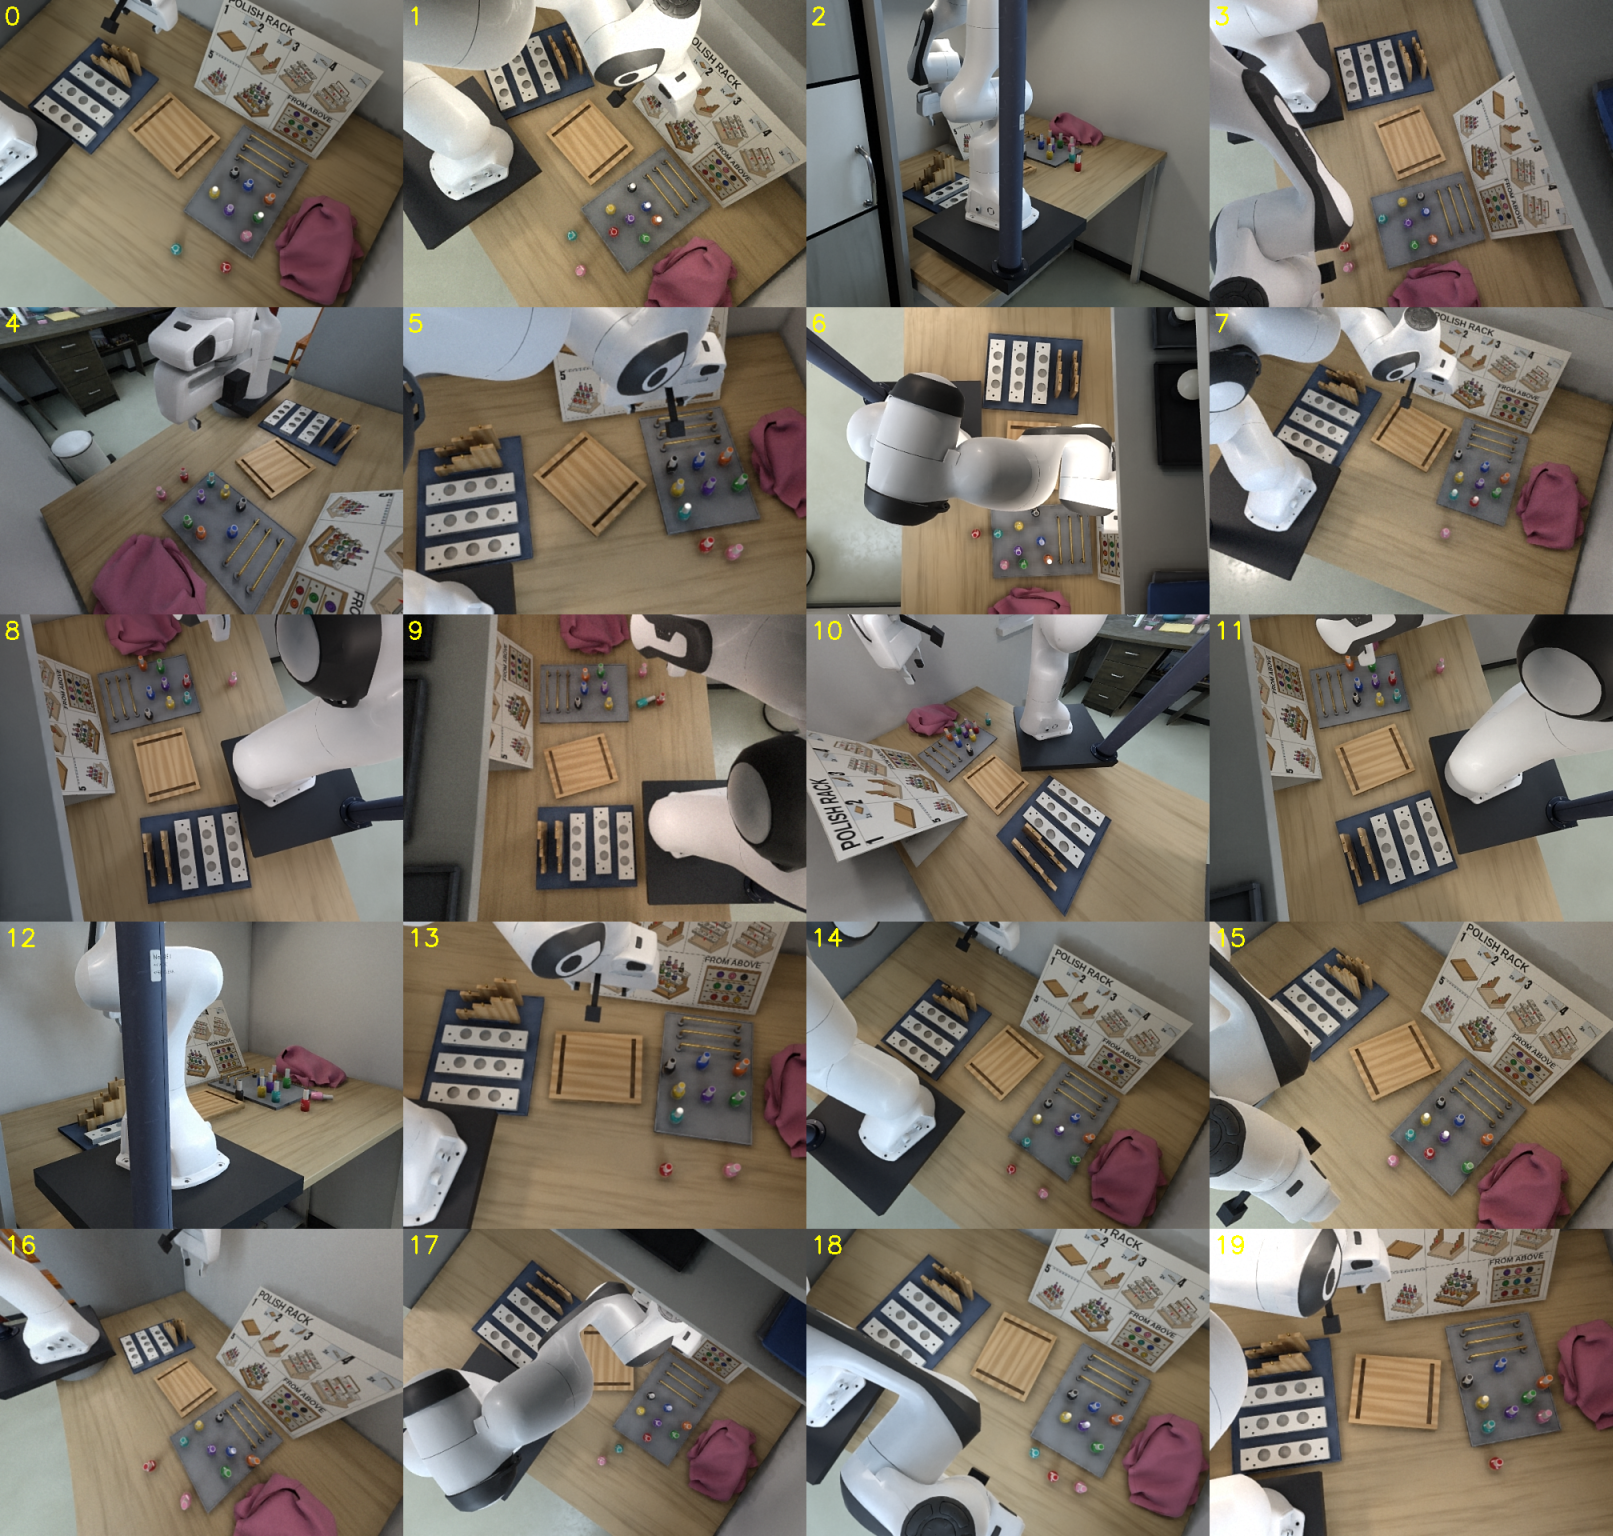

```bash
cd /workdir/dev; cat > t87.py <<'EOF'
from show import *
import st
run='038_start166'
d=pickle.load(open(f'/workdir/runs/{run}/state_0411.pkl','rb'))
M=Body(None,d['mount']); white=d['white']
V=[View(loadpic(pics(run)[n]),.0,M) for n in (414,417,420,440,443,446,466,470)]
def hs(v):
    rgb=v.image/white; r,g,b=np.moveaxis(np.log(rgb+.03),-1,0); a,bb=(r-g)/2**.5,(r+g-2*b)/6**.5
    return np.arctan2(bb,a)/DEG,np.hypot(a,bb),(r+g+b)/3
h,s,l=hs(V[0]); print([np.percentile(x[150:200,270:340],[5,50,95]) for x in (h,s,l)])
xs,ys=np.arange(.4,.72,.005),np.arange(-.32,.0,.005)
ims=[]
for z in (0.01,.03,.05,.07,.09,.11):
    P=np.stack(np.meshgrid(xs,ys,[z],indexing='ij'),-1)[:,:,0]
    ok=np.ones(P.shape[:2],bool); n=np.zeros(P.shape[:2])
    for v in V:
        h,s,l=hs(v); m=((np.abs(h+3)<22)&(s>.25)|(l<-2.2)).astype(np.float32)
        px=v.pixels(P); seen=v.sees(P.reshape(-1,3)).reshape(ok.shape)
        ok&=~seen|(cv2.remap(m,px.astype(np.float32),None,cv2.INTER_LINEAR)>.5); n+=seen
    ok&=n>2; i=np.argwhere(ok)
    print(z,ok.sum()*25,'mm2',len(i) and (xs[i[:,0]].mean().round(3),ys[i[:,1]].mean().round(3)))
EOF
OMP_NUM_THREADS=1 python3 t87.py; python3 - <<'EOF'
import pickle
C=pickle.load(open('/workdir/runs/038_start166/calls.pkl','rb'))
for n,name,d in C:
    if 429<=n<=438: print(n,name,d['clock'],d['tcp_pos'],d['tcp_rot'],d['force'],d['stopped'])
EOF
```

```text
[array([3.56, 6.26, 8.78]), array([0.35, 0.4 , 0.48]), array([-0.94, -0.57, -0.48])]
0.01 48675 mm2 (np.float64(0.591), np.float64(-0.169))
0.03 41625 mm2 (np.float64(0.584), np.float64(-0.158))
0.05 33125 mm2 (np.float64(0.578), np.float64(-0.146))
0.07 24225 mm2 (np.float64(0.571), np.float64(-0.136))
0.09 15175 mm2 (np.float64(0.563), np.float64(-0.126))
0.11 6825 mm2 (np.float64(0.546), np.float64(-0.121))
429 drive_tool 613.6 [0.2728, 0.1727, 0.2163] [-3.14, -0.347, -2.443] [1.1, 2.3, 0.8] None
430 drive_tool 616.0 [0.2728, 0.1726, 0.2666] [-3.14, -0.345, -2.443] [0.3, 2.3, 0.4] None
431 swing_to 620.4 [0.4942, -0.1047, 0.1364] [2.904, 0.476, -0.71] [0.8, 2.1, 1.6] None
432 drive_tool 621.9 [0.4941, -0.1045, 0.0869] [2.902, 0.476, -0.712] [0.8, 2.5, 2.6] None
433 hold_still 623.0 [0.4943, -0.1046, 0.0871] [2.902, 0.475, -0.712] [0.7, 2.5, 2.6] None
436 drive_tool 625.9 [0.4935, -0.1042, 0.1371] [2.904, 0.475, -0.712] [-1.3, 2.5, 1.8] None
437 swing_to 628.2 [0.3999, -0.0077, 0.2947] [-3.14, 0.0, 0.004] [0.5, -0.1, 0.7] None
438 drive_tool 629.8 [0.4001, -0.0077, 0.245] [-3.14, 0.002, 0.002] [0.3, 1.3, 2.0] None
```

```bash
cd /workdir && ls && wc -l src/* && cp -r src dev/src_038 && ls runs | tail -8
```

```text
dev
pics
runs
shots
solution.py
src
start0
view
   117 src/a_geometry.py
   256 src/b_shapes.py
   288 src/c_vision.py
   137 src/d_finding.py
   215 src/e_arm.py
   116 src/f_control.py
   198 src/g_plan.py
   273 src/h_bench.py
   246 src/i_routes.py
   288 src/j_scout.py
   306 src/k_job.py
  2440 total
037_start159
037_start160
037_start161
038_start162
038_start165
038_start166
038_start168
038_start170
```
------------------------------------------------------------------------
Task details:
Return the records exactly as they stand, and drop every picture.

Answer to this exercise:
```bash
cd /workdir/dev; cat > t87.py <<'EOF'
from show import *
import st
run='038_start166'
d=pickle.load(open(f'/workdir/runs/{run}/state_0411.pkl','rb'))
M=Body(None,d['mount']); white=d['white']
V=[View(loadpic(pics(run)[n]),.0,M) for n in (414,417,420,440,443,446,466,470)]
def hs(v):
    rgb=v.image/white; r,g,b=np.moveaxis(np.log(rgb+.03),-1,0); a,bb=(r-g)/2**.5,(r+g-2*b)/6**.5
    return np.arctan2(bb,a)/DEG,np.hypot(a,bb),(r+g+b)/3
h,s,l=hs(V[0]); print([np.percentile(x[150:200,270:340],[5,50,95]) for x in (h,s,l)])
xs,ys=np.arange(.4,.72,.005),np.arange(-.32,.0,.005)
ims=[]
for z in (0.01,.03,.05,.07,.09,.11):
    P=np.stack(np.meshgrid(xs,ys,[z],indexing='ij'),-1)[:,:,0]
    ok=np.ones(P.shape[:2],bool); n=np.zeros(P.shape[:2])
    for v in V:
        h,s,l=hs(v); m=((np.abs(h+3)<22)&(s>.25)|(l<-2.2)).astype(np.float32)
        px=v.pixels(P); seen=v.sees(P.reshape(-1,3)).reshape(ok.shape)
        ok&=~seen|(cv2.remap(m,px.astype(np.float32),None,cv2.INTER_LINEAR)>.5); n+=seen
    ok&=n>2; i=np.argwhere(ok)
    print(z,ok.sum()*25,'mm2',len(i) and (xs[i[:,0]].mean().round(3),ys[i[:,1]].mean().round(3)))
EOF
OMP_NUM_THREADS=1 python3 t87.py; python3 - <<'EOF'
import pickle
C=pickle.load(open('/workdir/runs/038_start166/calls.pkl','rb'))
for n,name,d in C:
    if 429<=n<=438: print(n,name,d['clock'],d['tcp_pos'],d['tcp_rot'],d['force'],d['stopped'])
EOF
```

```text
[array([3.56, 6.26, 8.78]), array([0.35, 0.4 , 0.48]), array([-0.94, -0.57, -0.48])]
0.01 48675 mm2 (np.float64(0.591), np.float64(-0.169))
0.03 41625 mm2 (np.float64(0.584), np.float64(-0.158))
0.05 33125 mm2 (np.float64(0.578), np.float64(-0.146))
0.07 24225 mm2 (np.float64(0.571), np.float64(-0.136))
0.09 15175 mm2 (np.float64(0.563), np.float64(-0.126))
0.11 6825 mm2 (np.float64(0.546), np.float64(-0.121))
429 drive_tool 613.6 [0.2728, 0.1727, 0.2163] [-3.14, -0.347, -2.443] [1.1, 2.3, 0.8] None
430 drive_tool 616.0 [0.2728, 0.1726, 0.2666] [-3.14, -0.345, -2.443] [0.3, 2.3, 0.4] None
431 swing_to 620.4 [0.4942, -0.1047, 0.1364] [2.904, 0.476, -0.71] [0.8, 2.1, 1.6] None
432 drive_tool 621.9 [0.4941, -0.1045, 0.0869] [2.902, 0.476, -0.712] [0.8, 2.5, 2.6] None
433 hold_still 623.0 [0.4943, -0.1046, 0.0871] [2.902, 0.475, -0.712] [0.7, 2.5, 2.6] None
436 drive_tool 625.9 [0.4935, -0.1042, 0.1371] [2.904, 0.475, -0.712] [-1.3, 2.5, 1.8] None
437 swing_to 628.2 [0.3999, -0.0077, 0.2947] [-3.14, 0.0, 0.004] [0.5, -0.1, 0.7] None
438 drive_tool 629.8 [0.4001, -0.0077, 0.245] [-3.14, 0.002, 0.002] [0.3, 1.3, 2.0] None
```

```bash
cd /workdir && ls && wc -l src/* && cp -r src dev/src_038 && ls runs | tail -8
```

```text
dev
pics
runs
shots
solution.py
src
start0
view
   117 src/a_geometry.py
   256 src/b_shapes.py
   288 src/c_vision.py
   137 src/d_finding.py
   215 src/e_arm.py
   116 src/f_control.py
   198 src/g_plan.py
   273 src/h_bench.py
   246 src/i_routes.py
   288 src/j_scout.py
   306 src/k_job.py
  2440 total
037_start159
037_start160
037_start161
038_start162
038_start165
038_start166
038_start168
038_start170
```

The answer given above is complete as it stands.